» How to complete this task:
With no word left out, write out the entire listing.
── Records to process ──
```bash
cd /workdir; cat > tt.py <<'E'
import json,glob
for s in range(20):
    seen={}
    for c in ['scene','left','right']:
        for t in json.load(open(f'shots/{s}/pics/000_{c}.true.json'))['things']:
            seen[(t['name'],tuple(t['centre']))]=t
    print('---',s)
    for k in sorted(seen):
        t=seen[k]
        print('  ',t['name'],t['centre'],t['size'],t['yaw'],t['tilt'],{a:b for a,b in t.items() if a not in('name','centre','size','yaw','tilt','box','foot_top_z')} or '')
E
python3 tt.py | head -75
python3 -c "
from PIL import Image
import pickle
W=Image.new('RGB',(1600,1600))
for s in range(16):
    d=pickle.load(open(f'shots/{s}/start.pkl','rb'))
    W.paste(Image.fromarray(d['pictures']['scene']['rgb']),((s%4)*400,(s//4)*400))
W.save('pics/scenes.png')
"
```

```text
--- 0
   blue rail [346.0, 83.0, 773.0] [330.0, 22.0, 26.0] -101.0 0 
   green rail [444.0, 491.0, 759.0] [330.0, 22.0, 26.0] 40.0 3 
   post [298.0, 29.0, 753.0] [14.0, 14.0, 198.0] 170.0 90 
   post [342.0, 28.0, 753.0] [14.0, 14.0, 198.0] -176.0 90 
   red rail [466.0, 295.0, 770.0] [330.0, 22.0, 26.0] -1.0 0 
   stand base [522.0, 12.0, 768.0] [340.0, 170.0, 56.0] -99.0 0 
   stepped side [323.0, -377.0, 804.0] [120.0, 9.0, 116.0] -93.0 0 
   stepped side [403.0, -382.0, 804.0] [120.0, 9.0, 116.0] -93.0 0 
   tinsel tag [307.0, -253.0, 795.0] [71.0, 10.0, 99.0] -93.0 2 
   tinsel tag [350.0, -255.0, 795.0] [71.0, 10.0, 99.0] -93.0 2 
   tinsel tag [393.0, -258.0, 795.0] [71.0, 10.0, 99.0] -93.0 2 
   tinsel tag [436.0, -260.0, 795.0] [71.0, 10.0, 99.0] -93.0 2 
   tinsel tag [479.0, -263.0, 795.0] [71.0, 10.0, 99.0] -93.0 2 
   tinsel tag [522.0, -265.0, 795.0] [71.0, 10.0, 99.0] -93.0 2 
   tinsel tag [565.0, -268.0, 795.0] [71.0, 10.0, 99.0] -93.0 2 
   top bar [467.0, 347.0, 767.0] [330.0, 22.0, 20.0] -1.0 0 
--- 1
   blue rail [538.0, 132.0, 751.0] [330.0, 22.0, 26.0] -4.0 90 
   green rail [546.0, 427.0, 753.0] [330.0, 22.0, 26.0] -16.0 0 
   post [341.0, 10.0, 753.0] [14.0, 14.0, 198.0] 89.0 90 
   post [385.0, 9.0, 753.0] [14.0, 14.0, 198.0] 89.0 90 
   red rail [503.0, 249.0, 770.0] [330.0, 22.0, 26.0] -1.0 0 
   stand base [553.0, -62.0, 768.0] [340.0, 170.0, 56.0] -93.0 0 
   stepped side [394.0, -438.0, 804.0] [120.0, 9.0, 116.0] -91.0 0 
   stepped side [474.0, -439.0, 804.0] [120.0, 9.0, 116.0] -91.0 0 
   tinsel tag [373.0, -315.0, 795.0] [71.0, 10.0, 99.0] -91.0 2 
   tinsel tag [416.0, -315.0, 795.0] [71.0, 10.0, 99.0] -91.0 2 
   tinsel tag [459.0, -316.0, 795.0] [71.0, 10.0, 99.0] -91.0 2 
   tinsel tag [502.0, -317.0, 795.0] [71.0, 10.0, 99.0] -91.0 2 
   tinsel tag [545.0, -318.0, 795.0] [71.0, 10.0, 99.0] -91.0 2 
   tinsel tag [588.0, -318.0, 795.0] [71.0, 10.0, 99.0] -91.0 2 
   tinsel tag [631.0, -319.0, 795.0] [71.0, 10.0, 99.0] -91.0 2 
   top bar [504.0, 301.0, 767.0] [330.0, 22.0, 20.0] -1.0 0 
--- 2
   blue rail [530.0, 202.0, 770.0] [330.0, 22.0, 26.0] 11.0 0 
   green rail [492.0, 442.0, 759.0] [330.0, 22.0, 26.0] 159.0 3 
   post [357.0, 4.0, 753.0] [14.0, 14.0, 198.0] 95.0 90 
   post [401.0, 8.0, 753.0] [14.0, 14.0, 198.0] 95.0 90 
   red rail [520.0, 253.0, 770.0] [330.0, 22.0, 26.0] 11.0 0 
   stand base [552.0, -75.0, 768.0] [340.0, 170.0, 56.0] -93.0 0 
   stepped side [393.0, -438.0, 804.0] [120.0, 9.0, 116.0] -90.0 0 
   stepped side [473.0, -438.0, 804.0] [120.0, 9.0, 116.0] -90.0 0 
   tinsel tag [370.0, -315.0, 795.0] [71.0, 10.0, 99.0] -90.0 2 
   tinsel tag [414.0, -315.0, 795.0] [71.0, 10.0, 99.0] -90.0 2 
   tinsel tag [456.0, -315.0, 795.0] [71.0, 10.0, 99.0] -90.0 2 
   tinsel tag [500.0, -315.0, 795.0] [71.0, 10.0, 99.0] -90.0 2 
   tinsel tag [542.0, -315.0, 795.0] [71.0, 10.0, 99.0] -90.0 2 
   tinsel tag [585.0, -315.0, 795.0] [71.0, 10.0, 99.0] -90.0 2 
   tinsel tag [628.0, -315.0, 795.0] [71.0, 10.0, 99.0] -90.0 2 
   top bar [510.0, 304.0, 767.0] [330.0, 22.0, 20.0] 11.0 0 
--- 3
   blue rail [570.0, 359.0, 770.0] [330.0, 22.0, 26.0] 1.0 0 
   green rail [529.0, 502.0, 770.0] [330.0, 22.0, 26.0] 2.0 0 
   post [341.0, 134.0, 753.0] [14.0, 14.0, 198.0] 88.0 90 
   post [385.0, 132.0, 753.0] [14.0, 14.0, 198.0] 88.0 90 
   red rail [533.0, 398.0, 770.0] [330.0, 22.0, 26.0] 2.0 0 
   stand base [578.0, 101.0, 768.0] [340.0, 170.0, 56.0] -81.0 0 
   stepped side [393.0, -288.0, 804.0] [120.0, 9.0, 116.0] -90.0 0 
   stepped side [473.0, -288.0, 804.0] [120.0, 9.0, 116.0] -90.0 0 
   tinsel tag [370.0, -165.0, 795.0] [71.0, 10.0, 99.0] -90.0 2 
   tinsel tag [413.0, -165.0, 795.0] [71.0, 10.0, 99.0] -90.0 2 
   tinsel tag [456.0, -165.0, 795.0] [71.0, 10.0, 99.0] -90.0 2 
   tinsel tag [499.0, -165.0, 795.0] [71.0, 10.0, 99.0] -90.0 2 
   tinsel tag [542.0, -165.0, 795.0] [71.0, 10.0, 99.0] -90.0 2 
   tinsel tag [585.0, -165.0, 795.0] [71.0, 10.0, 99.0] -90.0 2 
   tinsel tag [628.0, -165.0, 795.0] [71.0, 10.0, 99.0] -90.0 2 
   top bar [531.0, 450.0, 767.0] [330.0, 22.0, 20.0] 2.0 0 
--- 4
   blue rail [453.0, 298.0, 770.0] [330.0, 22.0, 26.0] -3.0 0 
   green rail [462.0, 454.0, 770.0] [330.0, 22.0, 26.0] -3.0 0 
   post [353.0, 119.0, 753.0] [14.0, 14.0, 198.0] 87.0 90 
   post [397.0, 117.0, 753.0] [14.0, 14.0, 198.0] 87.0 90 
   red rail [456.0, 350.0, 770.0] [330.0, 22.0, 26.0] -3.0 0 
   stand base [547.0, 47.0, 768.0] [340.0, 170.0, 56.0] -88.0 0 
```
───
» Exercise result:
```bash
cd /workdir; cat > tt.py <<'E'
import json,glob
for s in range(20):
    seen={}
    for c in ['scene','left','right']:
        for t in json.load(open(f'shots/{s}/pics/000_{c}.true.json'))['things']:
            seen[(t['name'],tuple(t['centre']))]=t
    print('---',s)
    for k in sorted(seen):
        t=seen[k]
        print('  ',t['name'],t['centre'],t['size'],t['yaw'],t['tilt'],{a:b for a,b in t.items() if a not in('name','centre','size','yaw','tilt','box','foot_top_z')} or '')
E
python3 tt.py | head -75
python3 -c "
from PIL import Image
import pickle
W=Image.new('RGB',(1600,1600))
for s in range(16):
    d=pickle.load(open(f'shots/{s}/start.pkl','rb'))
    W.paste(Image.fromarray(d['pictures']['scene']['rgb']),((s%4)*400,(s//4)*400))
W.save('pics/scenes.png')
"
```

```text
--- 0
   blue rail [346.0, 83.0, 773.0] [330.0, 22.0, 26.0] -101.0 0 
   green rail [444.0, 491.0, 759.0] [330.0, 22.0, 26.0] 40.0 3 
   post [298.0, 29.0, 753.0] [14.0, 14.0, 198.0] 170.0 90 
   post [342.0, 28.0, 753.0] [14.0, 14.0, 198.0] -176.0 90 
   red rail [466.0, 295.0, 770.0] [330.0, 22.0, 26.0] -1.0 0 
   stand base [522.0, 12.0, 768.0] [340.0, 170.0, 56.0] -99.0 0 
   stepped side [323.0, -377.0, 804.0] [120.0, 9.0, 116.0] -93.0 0 
   stepped side [403.0, -382.0, 804.0] [120.0, 9.0, 116.0] -93.0 0 
   tinsel tag [307.0, -253.0, 795.0] [71.0, 10.0, 99.0] -93.0 2 
   tinsel tag [350.0, -255.0, 795.0] [71.0, 10.0, 99.0] -93.0 2 
   tinsel tag [393.0, -258.0, 795.0] [71.0, 10.0, 99.0] -93.0 2 
   tinsel tag [436.0, -260.0, 795.0] [71.0, 10.0, 99.0] -93.0 2 
   tinsel tag [479.0, -263.0, 795.0] [71.0, 10.0, 99.0] -93.0 2 
   tinsel tag [522.0, -265.0, 795.0] [71.0, 10.0, 99.0] -93.0 2 
   tinsel tag [565.0, -268.0, 795.0] [71.0, 10.0, 99.0] -93.0 2 
   top bar [467.0, 347.0, 767.0] [330.0, 22.0, 20.0] -1.0 0 
--- 1
   blue rail [538.0, 132.0, 751.0] [330.0, 22.0, 26.0] -4.0 90 
   green rail [546.0, 427.0, 753.0] [330.0, 22.0, 26.0] -16.0 0 
   post [341.0, 10.0, 753.0] [14.0, 14.0, 198.0] 89.0 90 
   post [385.0, 9.0, 753.0] [14.0, 14.0, 198.0] 89.0 90 
   red rail [503.0, 249.0, 770.0] [330.0, 22.0, 26.0] -1.0 0 
   stand base [553.0, -62.0, 768.0] [340.0, 170.0, 56.0] -93.0 0 
   stepped side [394.0, -438.0, 804.0] [120.0, 9.0, 116.0] -91.0 0 
   stepped side [474.0, -439.0, 804.0] [120.0, 9.0, 116.0] -91.0 0 
   tinsel tag [373.0, -315.0, 795.0] [71.0, 10.0, 99.0] -91.0 2 
   tinsel tag [416.0, -315.0, 795.0] [71.0, 10.0, 99.0] -91.0 2 
   tinsel tag [459.0, -316.0, 795.0] [71.0, 10.0, 99.0] -91.0 2 
   tinsel tag [502.0, -317.0, 795.0] [71.0, 10.0, 99.0] -91.0 2 
   tinsel tag [545.0, -318.0, 795.0] [71.0, 10.0, 99.0] -91.0 2 
   tinsel tag [588.0, -318.0, 795.0] [71.0, 10.0, 99.0] -91.0 2 
   tinsel tag [631.0, -319.0, 795.0] [71.0, 10.0, 99.0] -91.0 2 
   top bar [504.0, 301.0, 767.0] [330.0, 22.0, 20.0] -1.0 0 
--- 2
   blue rail [530.0, 202.0, 770.0] [330.0, 22.0, 26.0] 11.0 0 
   green rail [492.0, 442.0, 759.0] [330.0, 22.0, 26.0] 159.0 3 
   post [357.0, 4.0, 753.0] [14.0, 14.0, 198.0] 95.0 90 
   post [401.0, 8.0, 753.0] [14.0, 14.0, 198.0] 95.0 90 
   red rail [520.0, 253.0, 770.0] [330.0, 22.0, 26.0] 11.0 0 
   stand base [552.0, -75.0, 768.0] [340.0, 170.0, 56.0] -93.0 0 
   stepped side [393.0, -438.0, 804.0] [120.0, 9.0, 116.0] -90.0 0 
   stepped side [473.0, -438.0, 804.0] [120.0, 9.0, 116.0] -90.0 0 
   tinsel tag [370.0, -315.0, 795.0] [71.0, 10.0, 99.0] -90.0 2 
   tinsel tag [414.0, -315.0, 795.0] [71.0, 10.0, 99.0] -90.0 2 
   tinsel tag [456.0, -315.0, 795.0] [71.0, 10.0, 99.0] -90.0 2 
   tinsel tag [500.0, -315.0, 795.0] [71.0, 10.0, 99.0] -90.0 2 
   tinsel tag [542.0, -315.0, 795.0] [71.0, 10.0, 99.0] -90.0 2 
   tinsel tag [585.0, -315.0, 795.0] [71.0, 10.0, 99.0] -90.0 2 
   tinsel tag [628.0, -315.0, 795.0] [71.0, 10.0, 99.0] -90.0 2 
   top bar [510.0, 304.0, 767.0] [330.0, 22.0, 20.0] 11.0 0 
--- 3
   blue rail [570.0, 359.0, 770.0] [330.0, 22.0, 26.0] 1.0 0 
   green rail [529.0, 502.0, 770.0] [330.0, 22.0, 26.0] 2.0 0 
   post [341.0, 134.0, 753.0] [14.0, 14.0, 198.0] 88.0 90 
   post [385.0, 132.0, 753.0] [14.0, 14.0, 198.0] 88.0 90 
   red rail [533.0, 398.0, 770.0] [330.0, 22.0, 26.0] 2.0 0 
   stand base [578.0, 101.0, 768.0] [340.0, 170.0, 56.0] -81.0 0 
   stepped side [393.0, -288.0, 804.0] [120.0, 9.0, 116.0] -90.0 0 
   stepped side [473.0, -288.0, 804.0] [120.0, 9.0, 116.0] -90.0 0 
   tinsel tag [370.0, -165.0, 795.0] [71.0, 10.0, 99.0] -90.0 2 
   tinsel tag [413.0, -165.0, 795.0] [71.0, 10.0, 99.0] -90.0 2 
   tinsel tag [456.0, -165.0, 795.0] [71.0, 10.0, 99.0] -90.0 2 
   tinsel tag [499.0, -165.0, 795.0] [71.0, 10.0, 99.0] -90.0 2 
   tinsel tag [542.0, -165.0, 795.0] [71.0, 10.0, 99.0] -90.0 2 
   tinsel tag [585.0, -165.0, 795.0] [71.0, 10.0, 99.0] -90.0 2 
   tinsel tag [628.0, -165.0, 795.0] [71.0, 10.0, 99.0] -90.0 2 
   top bar [531.0, 450.0, 767.0] [330.0, 22.0, 20.0] 2.0 0 
--- 4
   blue rail [453.0, 298.0, 770.0] [330.0, 22.0, 26.0] -3.0 0 
   green rail [462.0, 454.0, 770.0] [330.0, 22.0, 26.0] -3.0 0 
   post [353.0, 119.0, 753.0] [14.0, 14.0, 198.0] 87.0 90 
   post [397.0, 117.0, 753.0] [14.0, 14.0, 198.0] 87.0 90 
   red rail [456.0, 350.0, 770.0] [330.0, 22.0, 26.0] -3.0 0 
   stand base [547.0, 47.0, 768.0] [340.0, 170.0, 56.0] -88.0 0 
```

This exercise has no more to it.